A literatura feminista de base marxista, aqui representada por Leopoldina Fortunati e Tithi Bhattacharya, vem demonstrando que a reprodução cotidiana da força de trabalho depende de um conjunto de atividades realizadas dentro dos lares, sobretudo por mulheres.
Não só a gestação e a criação dos filhos, mas também o conjunto das tarefas domésticas cotidianas é indispensável para que trabalhadores e trabalhadoras tenham condições de retornar a seus empregos diariamente: roupas limpas para vestir, alimentação, repouso, ambiente mantido.
Fortunati (2026) e Bhattacharya (2023), entre outras, denominam esse conjunto de atividades de trabalho reprodutivo, justamente por compreenderem que ele participa da reprodução cotidiana da força de trabalho e da própria sociedade, sendo condição necessária para a sua continuidade histórica.

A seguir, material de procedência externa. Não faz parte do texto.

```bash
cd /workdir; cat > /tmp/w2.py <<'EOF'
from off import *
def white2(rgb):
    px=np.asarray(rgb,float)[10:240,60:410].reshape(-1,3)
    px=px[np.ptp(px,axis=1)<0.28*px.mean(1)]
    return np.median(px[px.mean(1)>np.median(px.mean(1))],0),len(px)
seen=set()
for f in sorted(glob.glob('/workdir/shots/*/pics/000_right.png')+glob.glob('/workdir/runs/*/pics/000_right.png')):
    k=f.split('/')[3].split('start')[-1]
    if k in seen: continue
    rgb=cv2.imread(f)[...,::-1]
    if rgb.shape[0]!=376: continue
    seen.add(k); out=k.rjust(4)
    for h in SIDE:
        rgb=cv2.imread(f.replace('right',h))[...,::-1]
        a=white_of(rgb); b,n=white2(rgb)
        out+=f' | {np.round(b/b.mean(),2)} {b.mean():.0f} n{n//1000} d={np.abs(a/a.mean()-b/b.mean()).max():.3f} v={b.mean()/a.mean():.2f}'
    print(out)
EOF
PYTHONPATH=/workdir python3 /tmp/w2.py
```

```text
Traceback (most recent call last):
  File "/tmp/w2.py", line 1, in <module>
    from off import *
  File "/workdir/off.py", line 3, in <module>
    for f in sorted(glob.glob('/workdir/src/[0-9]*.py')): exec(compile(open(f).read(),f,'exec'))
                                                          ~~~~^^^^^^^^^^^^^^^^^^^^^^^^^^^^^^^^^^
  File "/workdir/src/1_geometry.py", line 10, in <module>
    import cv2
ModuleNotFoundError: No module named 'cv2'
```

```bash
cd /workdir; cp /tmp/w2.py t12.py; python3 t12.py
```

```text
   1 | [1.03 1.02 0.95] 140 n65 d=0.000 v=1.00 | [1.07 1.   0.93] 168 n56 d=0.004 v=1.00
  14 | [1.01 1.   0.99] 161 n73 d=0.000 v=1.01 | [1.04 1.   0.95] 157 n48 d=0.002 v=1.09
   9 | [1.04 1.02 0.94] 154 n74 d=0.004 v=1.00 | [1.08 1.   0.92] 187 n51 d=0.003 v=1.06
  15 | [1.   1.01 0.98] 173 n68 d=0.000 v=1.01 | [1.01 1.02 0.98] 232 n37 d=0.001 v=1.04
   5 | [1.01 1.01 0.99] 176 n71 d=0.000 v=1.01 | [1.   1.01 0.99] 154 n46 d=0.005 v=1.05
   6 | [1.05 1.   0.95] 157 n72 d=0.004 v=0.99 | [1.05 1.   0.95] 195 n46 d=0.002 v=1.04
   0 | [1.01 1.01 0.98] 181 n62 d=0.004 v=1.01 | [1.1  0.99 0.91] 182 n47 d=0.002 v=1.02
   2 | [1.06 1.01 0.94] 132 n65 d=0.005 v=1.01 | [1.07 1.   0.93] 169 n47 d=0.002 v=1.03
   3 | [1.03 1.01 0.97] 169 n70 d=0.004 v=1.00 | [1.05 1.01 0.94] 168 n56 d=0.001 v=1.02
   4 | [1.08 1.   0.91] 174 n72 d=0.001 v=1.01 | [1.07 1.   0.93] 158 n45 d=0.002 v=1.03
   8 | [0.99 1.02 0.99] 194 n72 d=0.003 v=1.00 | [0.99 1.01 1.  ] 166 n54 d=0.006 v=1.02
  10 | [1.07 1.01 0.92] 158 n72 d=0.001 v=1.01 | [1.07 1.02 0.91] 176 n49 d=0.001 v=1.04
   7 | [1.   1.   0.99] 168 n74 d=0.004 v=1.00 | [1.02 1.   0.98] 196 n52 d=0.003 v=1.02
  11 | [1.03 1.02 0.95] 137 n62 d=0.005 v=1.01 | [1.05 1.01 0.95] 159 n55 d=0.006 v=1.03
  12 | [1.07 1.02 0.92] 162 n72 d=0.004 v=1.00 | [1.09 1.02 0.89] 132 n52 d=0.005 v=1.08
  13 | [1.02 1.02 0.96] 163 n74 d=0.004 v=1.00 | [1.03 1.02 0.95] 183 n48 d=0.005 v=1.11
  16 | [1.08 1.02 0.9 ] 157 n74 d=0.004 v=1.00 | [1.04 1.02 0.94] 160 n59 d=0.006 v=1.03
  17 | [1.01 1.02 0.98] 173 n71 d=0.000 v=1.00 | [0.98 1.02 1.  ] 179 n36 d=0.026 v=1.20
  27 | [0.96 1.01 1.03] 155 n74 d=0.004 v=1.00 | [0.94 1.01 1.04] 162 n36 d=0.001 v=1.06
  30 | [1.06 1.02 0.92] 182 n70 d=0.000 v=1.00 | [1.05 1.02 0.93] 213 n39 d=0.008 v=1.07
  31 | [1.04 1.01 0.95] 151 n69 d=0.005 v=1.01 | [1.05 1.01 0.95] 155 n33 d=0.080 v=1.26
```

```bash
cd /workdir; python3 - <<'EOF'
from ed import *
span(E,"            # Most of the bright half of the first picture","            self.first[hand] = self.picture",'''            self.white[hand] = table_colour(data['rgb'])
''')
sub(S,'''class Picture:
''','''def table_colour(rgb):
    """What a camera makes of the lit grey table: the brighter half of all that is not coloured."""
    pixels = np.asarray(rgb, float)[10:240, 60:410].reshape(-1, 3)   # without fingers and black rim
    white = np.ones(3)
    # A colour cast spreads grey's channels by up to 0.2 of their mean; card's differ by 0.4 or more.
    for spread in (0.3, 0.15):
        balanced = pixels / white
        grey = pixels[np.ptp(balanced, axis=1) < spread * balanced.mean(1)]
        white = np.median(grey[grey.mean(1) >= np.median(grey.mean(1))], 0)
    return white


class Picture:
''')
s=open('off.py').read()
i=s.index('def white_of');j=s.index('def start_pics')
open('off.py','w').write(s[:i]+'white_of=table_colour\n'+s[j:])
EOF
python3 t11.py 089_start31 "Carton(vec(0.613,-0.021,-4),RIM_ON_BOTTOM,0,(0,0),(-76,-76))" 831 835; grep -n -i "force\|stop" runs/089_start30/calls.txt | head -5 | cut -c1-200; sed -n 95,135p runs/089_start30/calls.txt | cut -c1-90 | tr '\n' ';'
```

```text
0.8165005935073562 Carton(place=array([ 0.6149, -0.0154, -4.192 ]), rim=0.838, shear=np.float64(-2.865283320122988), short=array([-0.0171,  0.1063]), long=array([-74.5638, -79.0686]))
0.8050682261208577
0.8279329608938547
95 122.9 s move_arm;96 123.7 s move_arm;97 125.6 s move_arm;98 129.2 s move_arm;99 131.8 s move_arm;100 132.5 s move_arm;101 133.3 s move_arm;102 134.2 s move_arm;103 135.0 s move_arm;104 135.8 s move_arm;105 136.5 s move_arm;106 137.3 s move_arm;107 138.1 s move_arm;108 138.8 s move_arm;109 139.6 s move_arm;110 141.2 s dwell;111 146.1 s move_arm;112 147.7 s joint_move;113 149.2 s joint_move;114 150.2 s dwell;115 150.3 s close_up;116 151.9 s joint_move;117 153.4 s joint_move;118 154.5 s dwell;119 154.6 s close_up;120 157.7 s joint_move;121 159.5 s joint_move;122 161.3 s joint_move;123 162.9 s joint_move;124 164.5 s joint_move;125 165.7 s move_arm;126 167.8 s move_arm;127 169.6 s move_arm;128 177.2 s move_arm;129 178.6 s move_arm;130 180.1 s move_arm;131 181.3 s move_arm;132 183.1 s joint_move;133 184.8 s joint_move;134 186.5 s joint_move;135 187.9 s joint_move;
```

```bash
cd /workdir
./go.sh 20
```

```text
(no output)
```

As autoras não compreendem o trabalho reprodutivo como trabalho improdutivo, visto que além do fato de dele resultar diretamente uma mercadoria fundamental à produção capitalista - a força de trabalho -, ele também participa, ainda que de forma indireta, das condições sociais necessárias a essa mesma produção capitalista.
Segundo as autoras, a força de trabalho humana é trocada no mercado de trabalho por salários, sendo, portanto, também mercadoria.
Significa, assim, que o trabalho doméstico se insere no processo de reprodução da força de trabalho, tanto quando as mulheres (ou pessoas com útero) gestam, parem, amamentam e criam seus filhos, potenciais futuros trabalhadores, quanto quando garantem as condições diárias para o trabalho daqueles que já estão no mercado de trabalho.
Para as referidas autoras, as atividades de manutenção e administração do lar e de cuidados com os membros da família constituem um trabalho indispensável à economia capitalista.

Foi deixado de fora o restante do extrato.